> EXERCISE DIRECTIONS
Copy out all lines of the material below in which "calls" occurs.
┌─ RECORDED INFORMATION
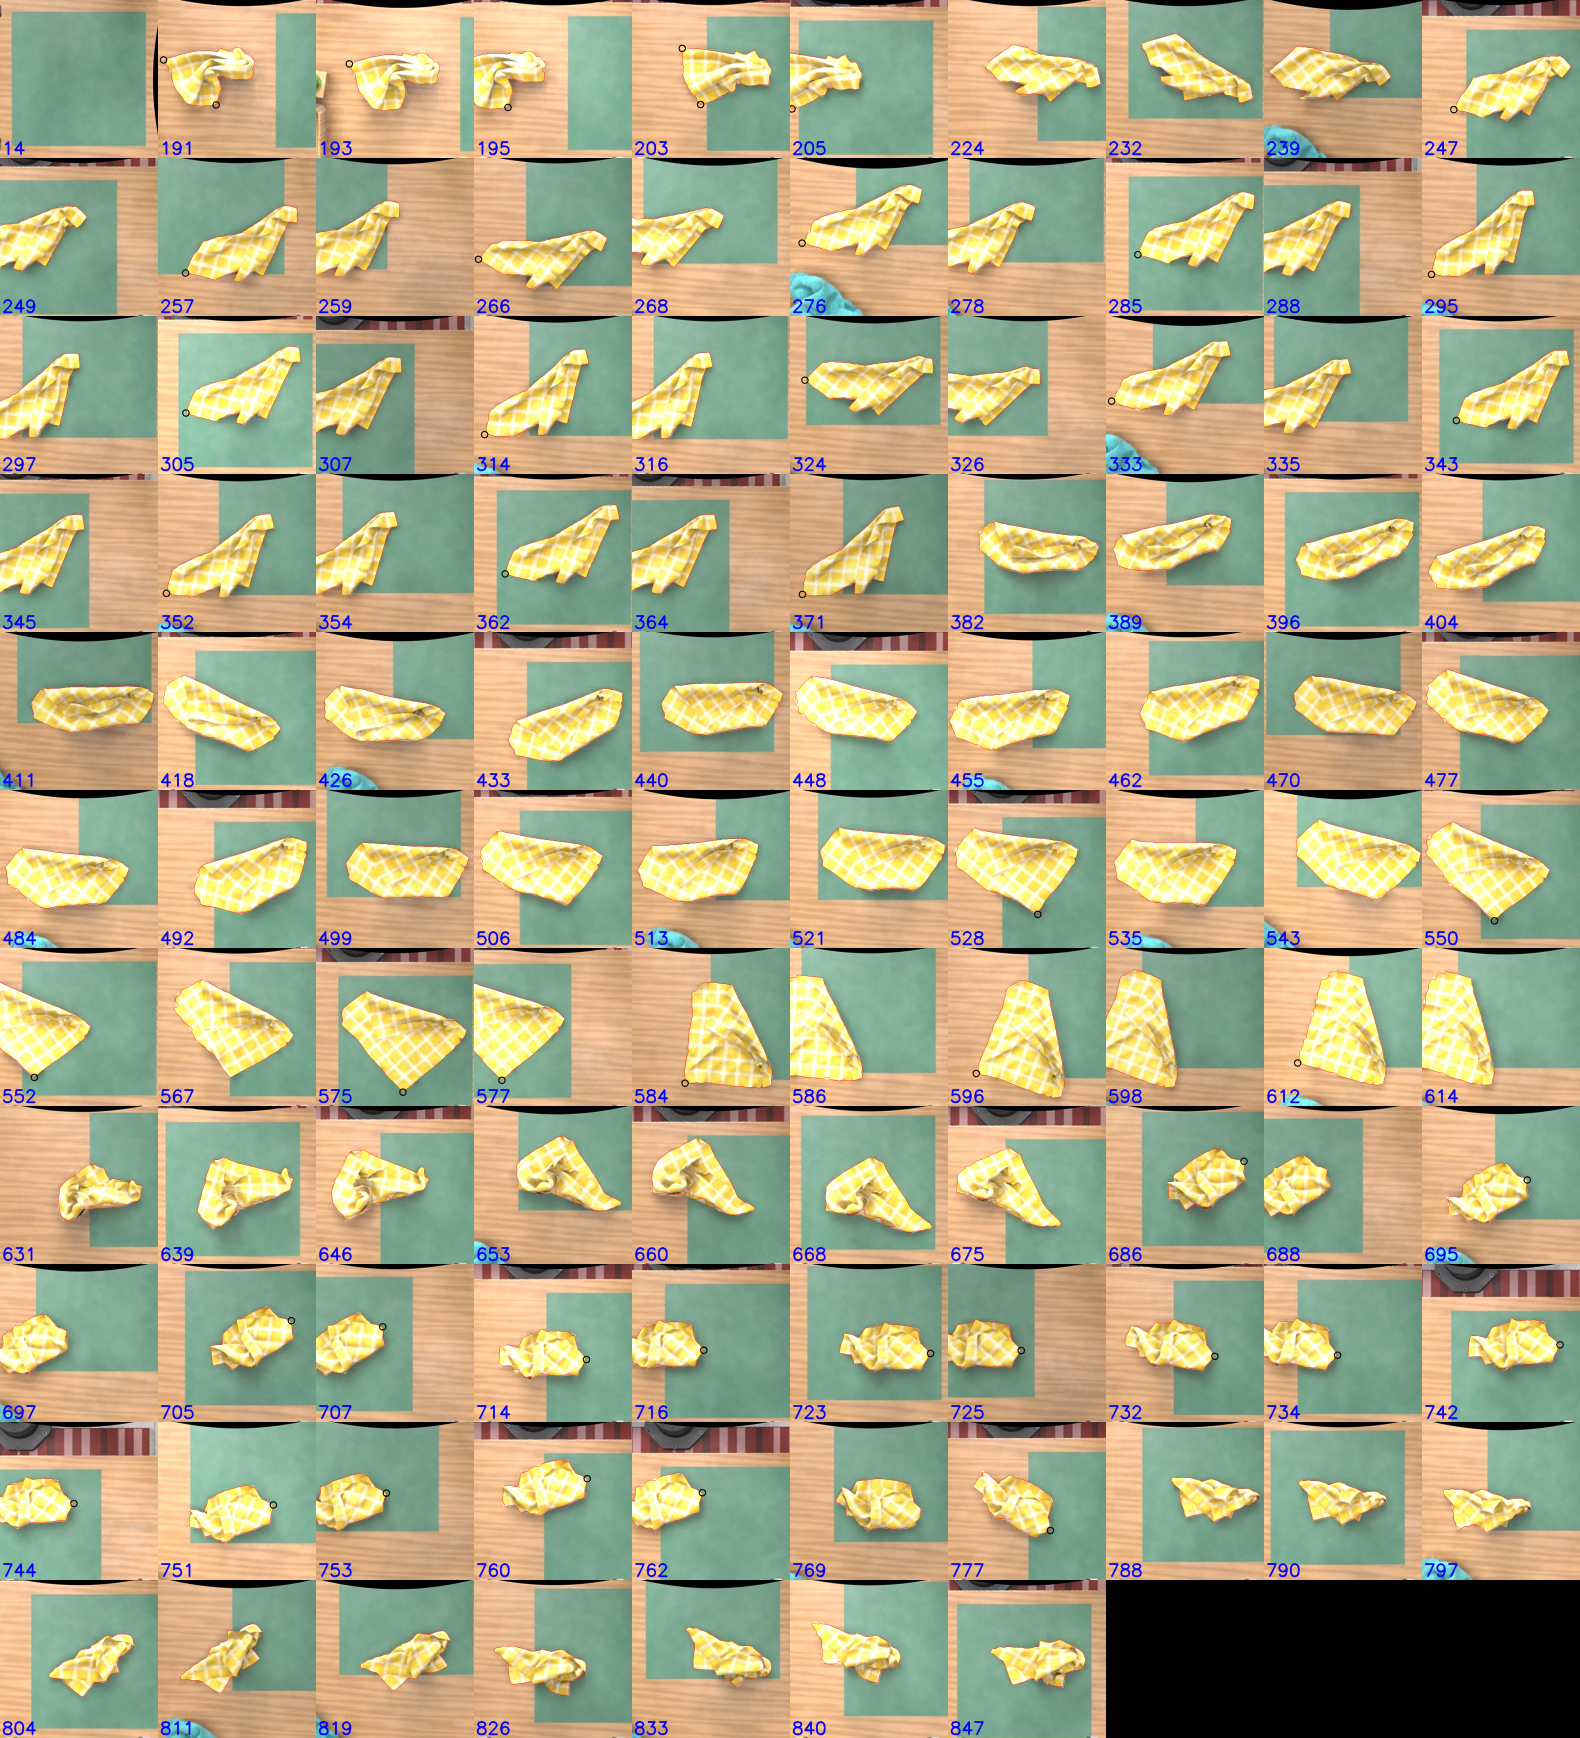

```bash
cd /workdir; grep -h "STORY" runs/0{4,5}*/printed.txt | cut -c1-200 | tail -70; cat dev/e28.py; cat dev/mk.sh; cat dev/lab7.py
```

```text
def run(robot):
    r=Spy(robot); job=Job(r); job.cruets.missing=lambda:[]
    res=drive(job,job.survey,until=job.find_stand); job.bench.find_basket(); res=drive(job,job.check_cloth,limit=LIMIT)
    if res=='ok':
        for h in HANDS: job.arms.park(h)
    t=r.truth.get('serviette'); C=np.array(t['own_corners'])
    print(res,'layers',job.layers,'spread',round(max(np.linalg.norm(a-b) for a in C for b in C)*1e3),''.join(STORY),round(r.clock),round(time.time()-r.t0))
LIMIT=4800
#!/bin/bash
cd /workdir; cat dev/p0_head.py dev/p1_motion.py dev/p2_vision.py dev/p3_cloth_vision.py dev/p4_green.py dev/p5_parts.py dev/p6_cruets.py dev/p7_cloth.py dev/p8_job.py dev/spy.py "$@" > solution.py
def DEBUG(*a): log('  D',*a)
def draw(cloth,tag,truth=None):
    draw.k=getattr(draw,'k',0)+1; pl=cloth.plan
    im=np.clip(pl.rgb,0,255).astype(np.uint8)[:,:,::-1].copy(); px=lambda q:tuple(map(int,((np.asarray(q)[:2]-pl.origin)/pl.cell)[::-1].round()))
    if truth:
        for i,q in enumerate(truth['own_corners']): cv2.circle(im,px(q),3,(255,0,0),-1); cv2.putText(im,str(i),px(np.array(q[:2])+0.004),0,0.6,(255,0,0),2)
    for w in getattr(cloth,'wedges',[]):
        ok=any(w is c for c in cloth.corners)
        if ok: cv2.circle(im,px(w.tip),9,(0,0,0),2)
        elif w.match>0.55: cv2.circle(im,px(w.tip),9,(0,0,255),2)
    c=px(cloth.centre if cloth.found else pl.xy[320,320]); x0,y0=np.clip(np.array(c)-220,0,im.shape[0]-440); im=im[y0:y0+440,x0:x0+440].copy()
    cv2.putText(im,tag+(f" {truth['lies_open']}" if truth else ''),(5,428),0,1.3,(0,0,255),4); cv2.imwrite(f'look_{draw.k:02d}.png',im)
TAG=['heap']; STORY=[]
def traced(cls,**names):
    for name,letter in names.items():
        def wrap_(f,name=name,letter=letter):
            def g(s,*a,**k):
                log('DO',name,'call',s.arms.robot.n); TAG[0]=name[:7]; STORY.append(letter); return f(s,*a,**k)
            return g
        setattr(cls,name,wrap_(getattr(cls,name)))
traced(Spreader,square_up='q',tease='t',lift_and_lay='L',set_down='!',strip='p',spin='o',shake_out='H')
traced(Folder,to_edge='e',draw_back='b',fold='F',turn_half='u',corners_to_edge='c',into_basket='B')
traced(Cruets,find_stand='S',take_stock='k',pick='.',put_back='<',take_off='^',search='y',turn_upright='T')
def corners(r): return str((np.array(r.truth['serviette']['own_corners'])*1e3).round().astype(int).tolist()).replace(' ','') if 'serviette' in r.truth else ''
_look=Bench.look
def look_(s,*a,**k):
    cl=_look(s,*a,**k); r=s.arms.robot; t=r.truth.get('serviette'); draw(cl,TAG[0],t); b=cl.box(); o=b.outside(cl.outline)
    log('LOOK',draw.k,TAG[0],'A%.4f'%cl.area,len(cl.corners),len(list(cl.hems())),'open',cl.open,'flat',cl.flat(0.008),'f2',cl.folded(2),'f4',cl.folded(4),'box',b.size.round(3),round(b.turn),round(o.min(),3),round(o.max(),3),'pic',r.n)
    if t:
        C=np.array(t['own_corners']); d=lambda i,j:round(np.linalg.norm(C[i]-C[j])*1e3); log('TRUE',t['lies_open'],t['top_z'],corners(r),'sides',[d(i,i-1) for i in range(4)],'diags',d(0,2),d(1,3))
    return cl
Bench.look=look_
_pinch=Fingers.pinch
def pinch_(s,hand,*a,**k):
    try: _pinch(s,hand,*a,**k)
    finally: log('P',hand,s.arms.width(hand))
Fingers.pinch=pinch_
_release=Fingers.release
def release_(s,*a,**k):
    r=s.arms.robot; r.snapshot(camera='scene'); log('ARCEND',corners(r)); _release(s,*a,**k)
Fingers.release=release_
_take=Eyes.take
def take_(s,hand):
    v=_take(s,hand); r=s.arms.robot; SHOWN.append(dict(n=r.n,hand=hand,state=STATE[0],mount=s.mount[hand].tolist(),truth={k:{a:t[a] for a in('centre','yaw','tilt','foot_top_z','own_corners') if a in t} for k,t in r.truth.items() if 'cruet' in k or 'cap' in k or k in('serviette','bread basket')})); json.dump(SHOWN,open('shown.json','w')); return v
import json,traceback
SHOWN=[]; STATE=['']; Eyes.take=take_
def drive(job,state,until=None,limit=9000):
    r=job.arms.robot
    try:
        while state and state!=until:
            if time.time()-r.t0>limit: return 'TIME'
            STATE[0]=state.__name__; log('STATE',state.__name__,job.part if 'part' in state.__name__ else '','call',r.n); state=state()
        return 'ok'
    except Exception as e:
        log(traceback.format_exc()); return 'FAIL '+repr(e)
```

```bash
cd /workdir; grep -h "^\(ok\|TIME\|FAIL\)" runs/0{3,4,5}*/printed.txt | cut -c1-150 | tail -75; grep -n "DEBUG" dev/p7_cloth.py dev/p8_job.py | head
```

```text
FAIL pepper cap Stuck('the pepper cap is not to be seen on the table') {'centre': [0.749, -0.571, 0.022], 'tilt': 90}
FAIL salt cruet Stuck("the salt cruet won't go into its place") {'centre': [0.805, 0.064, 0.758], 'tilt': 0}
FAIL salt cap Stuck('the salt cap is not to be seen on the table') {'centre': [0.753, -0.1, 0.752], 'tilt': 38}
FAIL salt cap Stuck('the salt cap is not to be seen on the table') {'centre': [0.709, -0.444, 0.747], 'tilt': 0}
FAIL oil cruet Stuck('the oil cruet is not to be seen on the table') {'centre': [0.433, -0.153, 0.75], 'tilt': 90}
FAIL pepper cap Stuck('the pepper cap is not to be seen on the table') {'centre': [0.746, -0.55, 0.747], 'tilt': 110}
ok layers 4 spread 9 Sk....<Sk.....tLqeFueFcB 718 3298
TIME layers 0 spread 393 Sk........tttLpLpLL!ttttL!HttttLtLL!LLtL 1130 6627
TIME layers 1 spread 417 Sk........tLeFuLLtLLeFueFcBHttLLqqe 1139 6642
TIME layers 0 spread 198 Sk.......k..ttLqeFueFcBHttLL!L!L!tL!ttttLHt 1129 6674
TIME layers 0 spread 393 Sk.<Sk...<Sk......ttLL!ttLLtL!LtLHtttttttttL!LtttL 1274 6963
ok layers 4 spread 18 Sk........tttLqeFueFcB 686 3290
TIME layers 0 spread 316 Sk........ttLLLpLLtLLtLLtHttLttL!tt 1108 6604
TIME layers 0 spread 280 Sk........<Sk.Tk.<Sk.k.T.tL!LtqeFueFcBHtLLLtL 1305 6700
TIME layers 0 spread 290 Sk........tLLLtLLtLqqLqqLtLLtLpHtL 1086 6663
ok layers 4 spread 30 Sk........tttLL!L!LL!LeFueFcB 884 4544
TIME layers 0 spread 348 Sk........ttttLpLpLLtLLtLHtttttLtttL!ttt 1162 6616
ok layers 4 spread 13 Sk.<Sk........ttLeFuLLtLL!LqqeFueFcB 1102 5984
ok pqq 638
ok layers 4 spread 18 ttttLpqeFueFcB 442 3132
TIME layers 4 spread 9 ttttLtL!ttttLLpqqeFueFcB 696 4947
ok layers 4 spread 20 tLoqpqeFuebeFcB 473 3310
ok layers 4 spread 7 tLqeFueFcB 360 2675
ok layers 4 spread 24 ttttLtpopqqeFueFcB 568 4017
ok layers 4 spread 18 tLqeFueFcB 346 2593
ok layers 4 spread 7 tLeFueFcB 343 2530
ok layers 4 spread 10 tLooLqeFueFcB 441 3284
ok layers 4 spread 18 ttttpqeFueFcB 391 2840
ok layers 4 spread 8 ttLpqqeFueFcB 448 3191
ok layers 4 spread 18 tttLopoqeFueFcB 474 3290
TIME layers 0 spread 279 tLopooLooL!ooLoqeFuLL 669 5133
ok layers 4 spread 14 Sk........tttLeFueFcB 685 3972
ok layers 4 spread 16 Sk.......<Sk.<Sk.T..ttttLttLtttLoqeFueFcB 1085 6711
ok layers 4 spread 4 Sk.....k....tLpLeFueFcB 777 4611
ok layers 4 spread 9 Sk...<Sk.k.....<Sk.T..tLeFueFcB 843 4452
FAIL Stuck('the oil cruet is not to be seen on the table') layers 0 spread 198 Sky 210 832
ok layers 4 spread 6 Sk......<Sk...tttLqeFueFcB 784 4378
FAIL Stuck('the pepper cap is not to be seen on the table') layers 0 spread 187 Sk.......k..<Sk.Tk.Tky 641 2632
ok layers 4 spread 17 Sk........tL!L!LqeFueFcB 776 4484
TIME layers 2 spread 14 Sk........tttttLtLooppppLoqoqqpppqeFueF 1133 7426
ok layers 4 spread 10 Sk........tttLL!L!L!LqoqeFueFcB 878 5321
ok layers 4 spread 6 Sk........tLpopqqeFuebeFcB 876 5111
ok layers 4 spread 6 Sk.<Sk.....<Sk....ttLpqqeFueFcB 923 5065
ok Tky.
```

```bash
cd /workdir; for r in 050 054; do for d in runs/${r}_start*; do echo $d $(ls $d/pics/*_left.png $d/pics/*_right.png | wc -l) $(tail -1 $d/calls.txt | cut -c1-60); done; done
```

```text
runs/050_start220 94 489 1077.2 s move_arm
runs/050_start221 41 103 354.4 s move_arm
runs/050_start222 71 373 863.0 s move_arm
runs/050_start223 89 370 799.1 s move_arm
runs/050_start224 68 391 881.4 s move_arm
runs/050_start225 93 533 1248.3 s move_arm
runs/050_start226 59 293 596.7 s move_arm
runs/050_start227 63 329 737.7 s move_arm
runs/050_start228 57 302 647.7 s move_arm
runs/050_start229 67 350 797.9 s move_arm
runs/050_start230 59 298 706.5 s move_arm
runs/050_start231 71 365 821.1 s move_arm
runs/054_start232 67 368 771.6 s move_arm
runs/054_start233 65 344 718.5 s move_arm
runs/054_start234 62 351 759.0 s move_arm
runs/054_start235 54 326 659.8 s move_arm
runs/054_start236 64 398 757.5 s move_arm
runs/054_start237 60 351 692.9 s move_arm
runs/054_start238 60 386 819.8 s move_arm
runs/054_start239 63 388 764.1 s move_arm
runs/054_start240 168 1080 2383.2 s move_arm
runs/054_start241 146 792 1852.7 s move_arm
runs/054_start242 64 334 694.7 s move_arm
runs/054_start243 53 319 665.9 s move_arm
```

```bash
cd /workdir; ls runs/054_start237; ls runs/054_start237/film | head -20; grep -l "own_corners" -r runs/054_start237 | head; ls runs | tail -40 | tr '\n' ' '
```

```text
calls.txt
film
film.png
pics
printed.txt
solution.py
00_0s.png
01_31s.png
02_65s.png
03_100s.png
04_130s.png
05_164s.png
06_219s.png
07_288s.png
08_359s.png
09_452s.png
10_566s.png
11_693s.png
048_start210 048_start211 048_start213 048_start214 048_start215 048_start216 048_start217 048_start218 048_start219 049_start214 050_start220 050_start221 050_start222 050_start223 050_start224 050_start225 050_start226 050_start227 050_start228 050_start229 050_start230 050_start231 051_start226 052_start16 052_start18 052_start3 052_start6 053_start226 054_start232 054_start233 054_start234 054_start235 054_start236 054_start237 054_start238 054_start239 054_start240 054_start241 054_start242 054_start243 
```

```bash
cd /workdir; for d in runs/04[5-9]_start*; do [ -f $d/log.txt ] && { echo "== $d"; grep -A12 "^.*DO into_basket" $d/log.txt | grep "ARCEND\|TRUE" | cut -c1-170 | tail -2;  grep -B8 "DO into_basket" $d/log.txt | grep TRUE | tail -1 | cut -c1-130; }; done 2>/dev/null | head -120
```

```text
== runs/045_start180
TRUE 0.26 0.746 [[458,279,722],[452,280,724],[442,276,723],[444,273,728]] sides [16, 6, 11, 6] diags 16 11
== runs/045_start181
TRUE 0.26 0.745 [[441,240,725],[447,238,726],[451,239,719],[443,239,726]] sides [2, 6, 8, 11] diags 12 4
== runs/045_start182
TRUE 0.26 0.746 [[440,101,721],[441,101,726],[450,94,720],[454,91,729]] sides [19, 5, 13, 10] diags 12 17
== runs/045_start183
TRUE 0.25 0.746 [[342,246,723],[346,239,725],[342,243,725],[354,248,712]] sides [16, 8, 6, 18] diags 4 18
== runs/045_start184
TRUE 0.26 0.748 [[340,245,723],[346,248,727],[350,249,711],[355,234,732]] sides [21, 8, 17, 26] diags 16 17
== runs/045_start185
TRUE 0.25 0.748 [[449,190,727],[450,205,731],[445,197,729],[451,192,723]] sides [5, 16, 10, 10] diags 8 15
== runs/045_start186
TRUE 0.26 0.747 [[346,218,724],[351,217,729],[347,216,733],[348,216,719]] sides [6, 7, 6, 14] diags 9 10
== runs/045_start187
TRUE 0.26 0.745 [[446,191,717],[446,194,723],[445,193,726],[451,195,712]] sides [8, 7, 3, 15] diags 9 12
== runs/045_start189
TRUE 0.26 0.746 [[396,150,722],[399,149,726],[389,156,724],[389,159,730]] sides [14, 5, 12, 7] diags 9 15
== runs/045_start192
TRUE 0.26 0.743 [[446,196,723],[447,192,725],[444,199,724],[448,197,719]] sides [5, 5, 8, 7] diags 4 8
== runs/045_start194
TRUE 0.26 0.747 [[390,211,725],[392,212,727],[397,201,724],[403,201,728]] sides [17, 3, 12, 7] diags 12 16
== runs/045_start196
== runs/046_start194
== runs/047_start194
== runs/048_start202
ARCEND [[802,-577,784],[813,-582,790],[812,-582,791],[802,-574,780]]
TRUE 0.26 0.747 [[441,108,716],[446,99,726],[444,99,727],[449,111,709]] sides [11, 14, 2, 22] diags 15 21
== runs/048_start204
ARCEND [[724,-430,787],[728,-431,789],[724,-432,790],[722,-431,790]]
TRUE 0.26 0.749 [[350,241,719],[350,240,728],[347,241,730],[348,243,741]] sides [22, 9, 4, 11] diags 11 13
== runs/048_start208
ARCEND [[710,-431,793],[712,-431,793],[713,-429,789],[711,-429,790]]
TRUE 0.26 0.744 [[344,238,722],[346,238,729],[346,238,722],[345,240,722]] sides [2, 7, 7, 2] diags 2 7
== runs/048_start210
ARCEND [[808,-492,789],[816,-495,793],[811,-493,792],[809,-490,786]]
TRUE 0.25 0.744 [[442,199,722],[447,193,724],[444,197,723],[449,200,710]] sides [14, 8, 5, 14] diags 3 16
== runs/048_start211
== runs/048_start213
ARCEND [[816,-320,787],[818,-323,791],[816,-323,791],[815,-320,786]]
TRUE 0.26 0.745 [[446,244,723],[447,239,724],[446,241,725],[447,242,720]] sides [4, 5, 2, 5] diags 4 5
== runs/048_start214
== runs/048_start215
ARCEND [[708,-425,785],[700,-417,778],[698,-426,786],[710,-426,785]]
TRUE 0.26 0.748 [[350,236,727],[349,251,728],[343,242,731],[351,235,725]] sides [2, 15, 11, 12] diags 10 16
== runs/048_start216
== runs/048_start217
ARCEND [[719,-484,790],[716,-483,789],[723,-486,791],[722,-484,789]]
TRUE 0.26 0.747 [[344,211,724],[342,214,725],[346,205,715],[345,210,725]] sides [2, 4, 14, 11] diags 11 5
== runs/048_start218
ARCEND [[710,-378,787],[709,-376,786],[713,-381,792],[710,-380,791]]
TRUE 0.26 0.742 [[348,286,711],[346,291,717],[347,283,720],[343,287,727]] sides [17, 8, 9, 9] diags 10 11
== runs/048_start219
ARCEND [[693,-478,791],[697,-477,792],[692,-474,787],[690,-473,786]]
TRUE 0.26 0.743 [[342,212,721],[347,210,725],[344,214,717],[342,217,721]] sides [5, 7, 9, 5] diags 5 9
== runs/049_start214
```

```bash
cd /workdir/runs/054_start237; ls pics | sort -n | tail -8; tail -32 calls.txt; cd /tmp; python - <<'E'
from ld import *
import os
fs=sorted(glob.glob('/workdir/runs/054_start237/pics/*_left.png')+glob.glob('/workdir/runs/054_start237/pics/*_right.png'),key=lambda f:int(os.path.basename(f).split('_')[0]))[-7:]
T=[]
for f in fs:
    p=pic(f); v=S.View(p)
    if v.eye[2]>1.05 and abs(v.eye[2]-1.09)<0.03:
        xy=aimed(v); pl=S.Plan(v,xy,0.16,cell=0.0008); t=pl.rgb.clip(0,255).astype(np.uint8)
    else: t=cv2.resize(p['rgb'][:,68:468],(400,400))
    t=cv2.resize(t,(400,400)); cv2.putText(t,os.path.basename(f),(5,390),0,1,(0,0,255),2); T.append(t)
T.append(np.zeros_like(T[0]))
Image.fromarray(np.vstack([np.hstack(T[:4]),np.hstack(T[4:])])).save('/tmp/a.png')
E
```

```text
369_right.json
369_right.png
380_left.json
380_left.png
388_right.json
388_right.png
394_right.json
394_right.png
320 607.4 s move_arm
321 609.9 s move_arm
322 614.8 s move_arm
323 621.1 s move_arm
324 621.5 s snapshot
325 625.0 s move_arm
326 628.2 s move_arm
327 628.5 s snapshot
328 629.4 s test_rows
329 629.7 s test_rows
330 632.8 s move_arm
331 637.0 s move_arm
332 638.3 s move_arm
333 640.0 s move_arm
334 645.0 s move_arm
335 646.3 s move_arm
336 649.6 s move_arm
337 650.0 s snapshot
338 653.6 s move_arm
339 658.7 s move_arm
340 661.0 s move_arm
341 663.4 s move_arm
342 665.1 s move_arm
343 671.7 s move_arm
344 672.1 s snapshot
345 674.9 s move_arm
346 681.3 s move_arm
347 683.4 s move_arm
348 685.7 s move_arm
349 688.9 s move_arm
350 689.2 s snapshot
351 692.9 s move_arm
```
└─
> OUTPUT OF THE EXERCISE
cd /workdir; for r in 050 054; do for d in runs/${r}_start*; do echo $d $(ls $d/pics/*_left.png $d/pics/*_right.png | wc -l) $(tail -1 $d/calls.txt | cut -c1-60); done; done
calls.txt
cd /workdir/runs/054_start237; ls pics | sort -n | tail -8; tail -32 calls.txt; cd /tmp; python - <<'E'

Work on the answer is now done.